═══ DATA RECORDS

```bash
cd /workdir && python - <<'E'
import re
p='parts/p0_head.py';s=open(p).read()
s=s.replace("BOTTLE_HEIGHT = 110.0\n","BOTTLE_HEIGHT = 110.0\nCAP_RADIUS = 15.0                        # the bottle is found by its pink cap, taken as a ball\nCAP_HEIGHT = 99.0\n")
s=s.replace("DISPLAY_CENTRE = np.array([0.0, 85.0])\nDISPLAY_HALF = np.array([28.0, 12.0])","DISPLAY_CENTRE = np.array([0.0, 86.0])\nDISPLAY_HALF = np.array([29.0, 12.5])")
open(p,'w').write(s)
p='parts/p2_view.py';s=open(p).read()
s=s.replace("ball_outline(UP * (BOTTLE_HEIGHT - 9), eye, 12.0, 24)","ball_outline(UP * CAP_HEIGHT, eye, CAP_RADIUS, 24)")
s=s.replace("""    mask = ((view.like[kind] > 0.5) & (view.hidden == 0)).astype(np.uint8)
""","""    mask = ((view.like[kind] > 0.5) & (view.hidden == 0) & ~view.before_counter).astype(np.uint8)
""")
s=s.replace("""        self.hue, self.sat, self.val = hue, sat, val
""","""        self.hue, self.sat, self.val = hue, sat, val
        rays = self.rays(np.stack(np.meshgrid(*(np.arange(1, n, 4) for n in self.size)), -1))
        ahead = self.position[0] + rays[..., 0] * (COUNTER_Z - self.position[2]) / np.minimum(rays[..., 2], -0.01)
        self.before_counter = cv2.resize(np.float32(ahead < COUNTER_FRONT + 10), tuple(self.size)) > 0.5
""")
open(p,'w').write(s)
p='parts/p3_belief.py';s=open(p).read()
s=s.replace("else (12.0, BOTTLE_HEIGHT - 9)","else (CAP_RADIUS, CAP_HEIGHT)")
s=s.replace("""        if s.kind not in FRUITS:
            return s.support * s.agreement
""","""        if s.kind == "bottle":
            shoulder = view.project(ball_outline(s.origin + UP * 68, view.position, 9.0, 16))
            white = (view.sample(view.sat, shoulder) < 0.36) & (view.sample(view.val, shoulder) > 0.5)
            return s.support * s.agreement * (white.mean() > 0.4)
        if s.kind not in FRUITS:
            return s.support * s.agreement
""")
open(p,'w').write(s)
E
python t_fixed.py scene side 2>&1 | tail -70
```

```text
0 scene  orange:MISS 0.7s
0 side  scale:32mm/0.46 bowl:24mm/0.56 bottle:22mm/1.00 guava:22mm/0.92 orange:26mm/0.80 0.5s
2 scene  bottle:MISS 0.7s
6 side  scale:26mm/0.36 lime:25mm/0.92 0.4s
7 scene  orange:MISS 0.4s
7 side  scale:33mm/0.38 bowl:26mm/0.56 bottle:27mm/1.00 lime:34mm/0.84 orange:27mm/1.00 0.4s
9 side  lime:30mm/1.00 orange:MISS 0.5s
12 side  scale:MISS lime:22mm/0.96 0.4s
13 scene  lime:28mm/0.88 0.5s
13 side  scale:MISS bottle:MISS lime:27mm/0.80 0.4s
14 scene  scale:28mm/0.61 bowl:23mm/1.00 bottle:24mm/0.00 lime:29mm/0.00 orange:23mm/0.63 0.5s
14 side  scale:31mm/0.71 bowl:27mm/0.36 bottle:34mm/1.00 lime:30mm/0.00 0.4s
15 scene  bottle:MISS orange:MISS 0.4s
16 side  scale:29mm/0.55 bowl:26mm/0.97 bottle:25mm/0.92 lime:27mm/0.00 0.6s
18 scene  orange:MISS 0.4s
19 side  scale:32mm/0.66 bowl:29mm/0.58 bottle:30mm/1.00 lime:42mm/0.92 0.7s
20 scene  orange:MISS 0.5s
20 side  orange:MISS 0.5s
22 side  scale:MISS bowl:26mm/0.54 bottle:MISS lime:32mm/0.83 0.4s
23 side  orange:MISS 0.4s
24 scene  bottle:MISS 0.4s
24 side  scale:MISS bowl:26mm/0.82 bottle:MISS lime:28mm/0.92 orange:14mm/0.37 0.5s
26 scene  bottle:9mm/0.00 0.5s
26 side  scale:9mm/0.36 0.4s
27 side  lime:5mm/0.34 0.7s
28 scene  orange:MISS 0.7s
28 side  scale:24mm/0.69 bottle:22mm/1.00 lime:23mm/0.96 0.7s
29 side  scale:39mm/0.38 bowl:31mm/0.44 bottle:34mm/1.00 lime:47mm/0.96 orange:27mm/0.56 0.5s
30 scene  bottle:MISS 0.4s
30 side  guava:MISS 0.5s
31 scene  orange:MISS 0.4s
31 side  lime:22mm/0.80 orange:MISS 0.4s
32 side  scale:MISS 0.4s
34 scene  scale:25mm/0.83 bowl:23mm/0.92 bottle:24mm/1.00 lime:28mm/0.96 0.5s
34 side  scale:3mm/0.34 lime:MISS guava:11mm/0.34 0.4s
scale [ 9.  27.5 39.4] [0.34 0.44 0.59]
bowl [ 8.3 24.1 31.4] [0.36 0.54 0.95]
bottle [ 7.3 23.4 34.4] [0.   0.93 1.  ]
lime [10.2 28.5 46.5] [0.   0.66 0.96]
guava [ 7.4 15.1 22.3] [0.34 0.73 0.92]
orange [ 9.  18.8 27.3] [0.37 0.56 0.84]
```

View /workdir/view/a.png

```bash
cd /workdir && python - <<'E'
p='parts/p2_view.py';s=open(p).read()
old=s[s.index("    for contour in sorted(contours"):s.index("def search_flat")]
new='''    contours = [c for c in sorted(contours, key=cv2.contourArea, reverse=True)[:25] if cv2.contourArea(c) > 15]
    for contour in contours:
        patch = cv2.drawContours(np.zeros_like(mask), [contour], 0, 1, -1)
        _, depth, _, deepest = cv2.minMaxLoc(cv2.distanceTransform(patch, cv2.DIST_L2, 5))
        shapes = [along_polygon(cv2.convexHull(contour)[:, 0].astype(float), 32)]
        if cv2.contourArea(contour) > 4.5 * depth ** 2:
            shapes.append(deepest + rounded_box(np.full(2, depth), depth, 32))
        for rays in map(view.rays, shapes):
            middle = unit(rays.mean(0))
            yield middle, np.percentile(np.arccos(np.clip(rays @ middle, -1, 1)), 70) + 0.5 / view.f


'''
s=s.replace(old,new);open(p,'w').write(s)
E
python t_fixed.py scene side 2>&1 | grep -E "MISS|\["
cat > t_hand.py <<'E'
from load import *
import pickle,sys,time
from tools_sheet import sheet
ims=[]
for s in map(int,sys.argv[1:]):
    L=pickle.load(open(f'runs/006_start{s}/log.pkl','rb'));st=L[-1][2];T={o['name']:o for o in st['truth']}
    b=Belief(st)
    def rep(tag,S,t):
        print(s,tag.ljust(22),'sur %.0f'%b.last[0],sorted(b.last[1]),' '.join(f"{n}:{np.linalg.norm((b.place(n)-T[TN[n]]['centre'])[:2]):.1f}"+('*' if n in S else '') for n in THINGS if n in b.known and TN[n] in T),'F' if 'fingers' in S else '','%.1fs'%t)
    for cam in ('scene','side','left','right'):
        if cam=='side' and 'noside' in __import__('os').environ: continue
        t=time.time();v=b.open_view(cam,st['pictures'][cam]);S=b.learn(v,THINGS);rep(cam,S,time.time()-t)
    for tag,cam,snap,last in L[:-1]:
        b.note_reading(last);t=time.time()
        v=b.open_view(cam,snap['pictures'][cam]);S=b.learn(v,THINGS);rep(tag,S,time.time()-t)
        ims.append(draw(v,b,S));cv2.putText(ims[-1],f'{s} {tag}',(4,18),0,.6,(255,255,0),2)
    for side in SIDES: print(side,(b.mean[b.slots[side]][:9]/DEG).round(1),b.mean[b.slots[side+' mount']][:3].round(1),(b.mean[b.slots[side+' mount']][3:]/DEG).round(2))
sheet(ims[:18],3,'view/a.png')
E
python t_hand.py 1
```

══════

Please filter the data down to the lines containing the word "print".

        print(s,tag.ljust(22),'sur %.0f'%b.last[0],sorted(b.last[1]),' '.join(f"{n}:{np.linalg.norm((b.place(n)-T[TN[n]]['centre'])[:2]):.1f}"+('*' if n in S else '') for n in THINGS if n in b.known and TN[n] in T),'F' if 'fingers' in S else '','%.1fs'%t)
    for side in SIDES: print(side,(b.mean[b.slots[side]][:9]/DEG).round(1),b.mean[b.slots[side+' mount']][:3].round(1),(b.mean[b.slots[side+' mount']][3:]/DEG).round(2))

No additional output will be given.